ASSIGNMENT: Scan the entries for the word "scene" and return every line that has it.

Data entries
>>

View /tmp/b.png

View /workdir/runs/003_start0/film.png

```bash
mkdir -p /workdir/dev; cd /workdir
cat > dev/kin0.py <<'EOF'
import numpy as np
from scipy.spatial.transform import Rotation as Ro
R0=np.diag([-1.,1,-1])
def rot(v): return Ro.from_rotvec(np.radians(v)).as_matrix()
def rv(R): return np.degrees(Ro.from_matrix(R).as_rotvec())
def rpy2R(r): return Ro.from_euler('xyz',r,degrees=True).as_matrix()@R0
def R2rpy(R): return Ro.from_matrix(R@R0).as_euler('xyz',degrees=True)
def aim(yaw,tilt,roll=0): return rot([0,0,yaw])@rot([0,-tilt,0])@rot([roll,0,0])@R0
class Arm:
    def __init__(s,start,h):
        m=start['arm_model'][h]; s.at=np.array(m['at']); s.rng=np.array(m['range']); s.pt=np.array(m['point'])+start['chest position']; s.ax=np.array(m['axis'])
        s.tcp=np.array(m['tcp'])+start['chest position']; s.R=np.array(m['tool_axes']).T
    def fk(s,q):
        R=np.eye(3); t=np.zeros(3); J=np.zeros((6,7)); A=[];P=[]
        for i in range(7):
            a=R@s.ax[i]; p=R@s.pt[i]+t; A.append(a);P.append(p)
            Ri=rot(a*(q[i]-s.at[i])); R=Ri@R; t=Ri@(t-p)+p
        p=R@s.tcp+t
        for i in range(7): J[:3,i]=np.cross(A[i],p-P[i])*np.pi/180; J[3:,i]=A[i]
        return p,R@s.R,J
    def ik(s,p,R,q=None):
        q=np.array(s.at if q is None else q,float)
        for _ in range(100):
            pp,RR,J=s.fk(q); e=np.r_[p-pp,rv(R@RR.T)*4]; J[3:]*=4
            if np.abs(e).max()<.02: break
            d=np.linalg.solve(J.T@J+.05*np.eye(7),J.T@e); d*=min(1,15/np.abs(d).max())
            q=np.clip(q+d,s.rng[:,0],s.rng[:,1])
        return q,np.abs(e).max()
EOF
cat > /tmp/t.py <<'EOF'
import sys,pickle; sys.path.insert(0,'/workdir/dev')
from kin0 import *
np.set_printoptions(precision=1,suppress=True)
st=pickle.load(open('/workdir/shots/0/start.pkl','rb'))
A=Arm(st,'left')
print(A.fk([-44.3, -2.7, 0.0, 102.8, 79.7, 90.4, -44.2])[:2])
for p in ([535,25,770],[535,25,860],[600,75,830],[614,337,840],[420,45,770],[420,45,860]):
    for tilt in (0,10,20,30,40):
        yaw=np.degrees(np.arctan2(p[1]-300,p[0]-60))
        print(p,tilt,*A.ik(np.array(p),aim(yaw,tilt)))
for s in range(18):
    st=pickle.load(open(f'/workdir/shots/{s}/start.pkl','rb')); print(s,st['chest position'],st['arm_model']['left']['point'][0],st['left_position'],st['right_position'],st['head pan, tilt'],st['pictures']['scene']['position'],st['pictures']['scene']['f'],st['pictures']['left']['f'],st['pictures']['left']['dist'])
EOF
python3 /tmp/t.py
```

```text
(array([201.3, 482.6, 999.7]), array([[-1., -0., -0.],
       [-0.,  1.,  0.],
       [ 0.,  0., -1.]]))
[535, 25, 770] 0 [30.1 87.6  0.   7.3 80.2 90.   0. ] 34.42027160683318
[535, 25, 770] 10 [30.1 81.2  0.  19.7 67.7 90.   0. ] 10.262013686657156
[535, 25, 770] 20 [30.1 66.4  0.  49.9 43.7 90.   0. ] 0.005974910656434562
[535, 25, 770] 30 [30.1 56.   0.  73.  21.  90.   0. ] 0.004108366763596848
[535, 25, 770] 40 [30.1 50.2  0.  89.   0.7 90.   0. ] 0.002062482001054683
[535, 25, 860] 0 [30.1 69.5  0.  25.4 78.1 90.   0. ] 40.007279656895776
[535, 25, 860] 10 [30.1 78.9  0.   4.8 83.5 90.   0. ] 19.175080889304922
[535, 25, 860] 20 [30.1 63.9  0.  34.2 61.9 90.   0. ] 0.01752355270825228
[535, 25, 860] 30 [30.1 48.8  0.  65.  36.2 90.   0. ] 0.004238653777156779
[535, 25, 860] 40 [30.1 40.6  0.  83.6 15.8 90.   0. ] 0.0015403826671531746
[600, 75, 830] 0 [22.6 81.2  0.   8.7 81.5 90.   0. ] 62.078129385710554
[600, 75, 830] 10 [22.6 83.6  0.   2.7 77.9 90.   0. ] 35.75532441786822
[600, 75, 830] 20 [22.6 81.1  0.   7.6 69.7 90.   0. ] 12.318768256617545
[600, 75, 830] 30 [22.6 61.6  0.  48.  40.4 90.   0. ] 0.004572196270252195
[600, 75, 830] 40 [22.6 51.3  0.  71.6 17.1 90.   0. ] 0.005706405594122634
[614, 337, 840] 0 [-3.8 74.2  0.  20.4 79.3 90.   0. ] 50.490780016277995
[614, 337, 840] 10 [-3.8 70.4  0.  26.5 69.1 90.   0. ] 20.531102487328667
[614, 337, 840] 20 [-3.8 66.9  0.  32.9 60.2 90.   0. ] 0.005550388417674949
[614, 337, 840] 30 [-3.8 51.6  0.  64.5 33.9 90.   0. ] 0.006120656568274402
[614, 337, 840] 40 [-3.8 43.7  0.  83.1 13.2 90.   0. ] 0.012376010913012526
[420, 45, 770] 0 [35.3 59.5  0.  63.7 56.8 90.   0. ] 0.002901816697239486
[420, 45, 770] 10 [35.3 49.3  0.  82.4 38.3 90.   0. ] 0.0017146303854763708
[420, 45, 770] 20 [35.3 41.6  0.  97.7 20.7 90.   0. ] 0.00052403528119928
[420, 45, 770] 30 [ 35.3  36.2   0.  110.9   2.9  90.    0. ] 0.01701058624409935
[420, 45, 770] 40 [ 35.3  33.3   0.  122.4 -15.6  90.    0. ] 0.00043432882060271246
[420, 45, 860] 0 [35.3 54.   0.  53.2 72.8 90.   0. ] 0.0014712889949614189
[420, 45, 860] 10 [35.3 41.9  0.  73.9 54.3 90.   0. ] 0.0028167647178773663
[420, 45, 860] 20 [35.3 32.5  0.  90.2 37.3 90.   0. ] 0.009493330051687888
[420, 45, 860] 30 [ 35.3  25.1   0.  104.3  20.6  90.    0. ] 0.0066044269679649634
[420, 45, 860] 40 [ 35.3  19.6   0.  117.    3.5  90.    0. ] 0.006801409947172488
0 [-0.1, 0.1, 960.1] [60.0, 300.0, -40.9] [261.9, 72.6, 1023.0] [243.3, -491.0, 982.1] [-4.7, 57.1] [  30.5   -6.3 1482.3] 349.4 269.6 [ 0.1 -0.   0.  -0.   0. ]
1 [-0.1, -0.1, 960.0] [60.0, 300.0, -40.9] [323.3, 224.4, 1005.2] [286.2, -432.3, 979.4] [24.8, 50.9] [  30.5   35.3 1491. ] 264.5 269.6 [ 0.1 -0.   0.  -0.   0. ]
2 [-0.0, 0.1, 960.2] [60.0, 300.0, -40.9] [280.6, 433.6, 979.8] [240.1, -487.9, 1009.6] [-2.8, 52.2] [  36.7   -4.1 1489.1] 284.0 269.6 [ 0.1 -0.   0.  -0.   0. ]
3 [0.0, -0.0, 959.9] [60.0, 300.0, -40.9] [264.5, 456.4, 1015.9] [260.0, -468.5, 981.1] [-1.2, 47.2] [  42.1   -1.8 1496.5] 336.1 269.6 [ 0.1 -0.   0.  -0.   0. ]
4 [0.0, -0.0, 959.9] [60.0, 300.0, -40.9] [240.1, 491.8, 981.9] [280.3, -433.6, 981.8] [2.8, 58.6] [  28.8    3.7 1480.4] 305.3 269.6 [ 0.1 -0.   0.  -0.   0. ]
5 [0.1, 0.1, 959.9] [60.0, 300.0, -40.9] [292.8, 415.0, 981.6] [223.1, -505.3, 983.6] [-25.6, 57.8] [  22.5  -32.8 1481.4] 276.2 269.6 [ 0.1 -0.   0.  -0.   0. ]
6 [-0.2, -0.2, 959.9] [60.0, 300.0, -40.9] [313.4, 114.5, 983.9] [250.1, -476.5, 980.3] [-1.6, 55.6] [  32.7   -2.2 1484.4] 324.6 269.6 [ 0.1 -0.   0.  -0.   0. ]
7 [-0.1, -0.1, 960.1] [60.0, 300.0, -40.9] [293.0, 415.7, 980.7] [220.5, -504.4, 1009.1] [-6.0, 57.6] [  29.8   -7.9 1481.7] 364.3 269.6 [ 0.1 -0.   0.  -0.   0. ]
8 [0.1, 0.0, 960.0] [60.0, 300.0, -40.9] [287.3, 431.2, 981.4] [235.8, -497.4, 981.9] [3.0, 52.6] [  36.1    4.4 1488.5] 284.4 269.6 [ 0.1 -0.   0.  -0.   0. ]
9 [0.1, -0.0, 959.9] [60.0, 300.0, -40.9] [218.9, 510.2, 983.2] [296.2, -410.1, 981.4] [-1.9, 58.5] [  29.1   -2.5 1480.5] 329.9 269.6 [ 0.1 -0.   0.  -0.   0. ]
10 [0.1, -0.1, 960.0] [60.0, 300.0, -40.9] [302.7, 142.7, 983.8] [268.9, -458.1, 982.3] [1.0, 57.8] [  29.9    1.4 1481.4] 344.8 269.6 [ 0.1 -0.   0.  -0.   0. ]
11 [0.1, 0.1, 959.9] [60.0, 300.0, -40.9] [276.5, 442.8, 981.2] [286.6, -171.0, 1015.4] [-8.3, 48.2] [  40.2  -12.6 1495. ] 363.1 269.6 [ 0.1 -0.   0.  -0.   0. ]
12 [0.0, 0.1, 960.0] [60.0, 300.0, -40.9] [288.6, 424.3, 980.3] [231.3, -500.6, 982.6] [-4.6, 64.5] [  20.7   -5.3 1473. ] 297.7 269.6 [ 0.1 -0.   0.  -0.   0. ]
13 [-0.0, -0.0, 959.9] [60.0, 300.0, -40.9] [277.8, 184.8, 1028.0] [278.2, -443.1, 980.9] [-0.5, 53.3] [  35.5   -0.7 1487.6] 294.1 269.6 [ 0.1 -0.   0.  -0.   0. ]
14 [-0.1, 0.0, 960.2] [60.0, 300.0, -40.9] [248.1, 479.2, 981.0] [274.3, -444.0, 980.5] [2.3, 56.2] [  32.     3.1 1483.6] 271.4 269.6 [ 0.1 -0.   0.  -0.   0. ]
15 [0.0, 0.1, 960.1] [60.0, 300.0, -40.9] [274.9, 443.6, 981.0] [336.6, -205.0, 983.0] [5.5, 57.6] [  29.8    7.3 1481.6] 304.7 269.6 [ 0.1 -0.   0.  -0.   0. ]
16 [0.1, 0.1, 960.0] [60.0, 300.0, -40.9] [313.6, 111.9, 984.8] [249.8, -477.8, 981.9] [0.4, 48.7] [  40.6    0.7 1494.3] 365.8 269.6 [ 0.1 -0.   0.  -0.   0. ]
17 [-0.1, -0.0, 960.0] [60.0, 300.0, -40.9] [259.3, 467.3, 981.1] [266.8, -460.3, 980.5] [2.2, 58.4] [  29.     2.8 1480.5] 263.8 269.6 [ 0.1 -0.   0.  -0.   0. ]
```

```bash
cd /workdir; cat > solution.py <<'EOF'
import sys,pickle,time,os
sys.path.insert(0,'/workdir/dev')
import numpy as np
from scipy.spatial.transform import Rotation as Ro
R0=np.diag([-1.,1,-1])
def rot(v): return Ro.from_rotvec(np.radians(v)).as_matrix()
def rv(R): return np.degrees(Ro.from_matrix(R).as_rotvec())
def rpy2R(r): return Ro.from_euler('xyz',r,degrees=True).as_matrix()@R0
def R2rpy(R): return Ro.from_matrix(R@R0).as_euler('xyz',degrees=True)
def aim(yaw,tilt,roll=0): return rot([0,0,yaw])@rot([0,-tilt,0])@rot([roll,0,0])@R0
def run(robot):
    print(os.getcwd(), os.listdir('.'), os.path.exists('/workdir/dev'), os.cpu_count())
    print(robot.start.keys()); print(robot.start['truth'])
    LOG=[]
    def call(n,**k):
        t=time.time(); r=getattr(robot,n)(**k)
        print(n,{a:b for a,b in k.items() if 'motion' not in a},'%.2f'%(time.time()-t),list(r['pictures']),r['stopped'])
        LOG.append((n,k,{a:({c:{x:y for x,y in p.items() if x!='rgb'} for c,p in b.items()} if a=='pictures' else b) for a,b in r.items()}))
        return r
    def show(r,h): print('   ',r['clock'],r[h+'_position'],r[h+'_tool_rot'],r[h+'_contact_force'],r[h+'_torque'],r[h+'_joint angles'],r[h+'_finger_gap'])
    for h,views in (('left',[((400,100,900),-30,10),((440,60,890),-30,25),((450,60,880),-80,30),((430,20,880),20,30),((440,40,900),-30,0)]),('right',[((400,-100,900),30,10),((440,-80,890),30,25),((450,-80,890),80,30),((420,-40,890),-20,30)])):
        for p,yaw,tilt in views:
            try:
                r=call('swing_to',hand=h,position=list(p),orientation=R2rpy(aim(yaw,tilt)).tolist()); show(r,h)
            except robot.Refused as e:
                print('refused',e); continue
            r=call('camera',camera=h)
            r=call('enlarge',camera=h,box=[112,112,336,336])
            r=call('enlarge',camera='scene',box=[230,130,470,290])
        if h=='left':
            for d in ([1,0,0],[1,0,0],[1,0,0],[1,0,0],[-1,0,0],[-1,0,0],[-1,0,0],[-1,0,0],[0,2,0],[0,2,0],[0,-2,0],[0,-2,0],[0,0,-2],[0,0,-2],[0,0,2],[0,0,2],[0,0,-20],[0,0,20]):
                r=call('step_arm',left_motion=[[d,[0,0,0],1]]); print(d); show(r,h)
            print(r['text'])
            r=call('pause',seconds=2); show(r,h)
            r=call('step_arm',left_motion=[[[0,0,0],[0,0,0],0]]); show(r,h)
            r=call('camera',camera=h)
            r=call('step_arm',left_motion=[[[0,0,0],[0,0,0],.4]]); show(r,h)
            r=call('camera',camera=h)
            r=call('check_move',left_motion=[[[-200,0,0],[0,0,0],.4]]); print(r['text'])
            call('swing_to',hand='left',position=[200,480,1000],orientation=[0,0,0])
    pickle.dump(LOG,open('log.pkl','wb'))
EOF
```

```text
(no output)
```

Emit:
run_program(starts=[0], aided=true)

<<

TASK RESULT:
    st=pickle.load(open(f'/workdir/shots/{s}/start.pkl','rb')); print(s,st['chest position'],st['arm_model']['left']['point'][0],st['left_position'],st['right_position'],st['head pan, tilt'],st['pictures']['scene']['position'],st['pictures']['scene']['f'],st['pictures']['left']['f'],st['pictures']['left']['dist'])
            r=call('enlarge',camera='scene',box=[230,130,470,290])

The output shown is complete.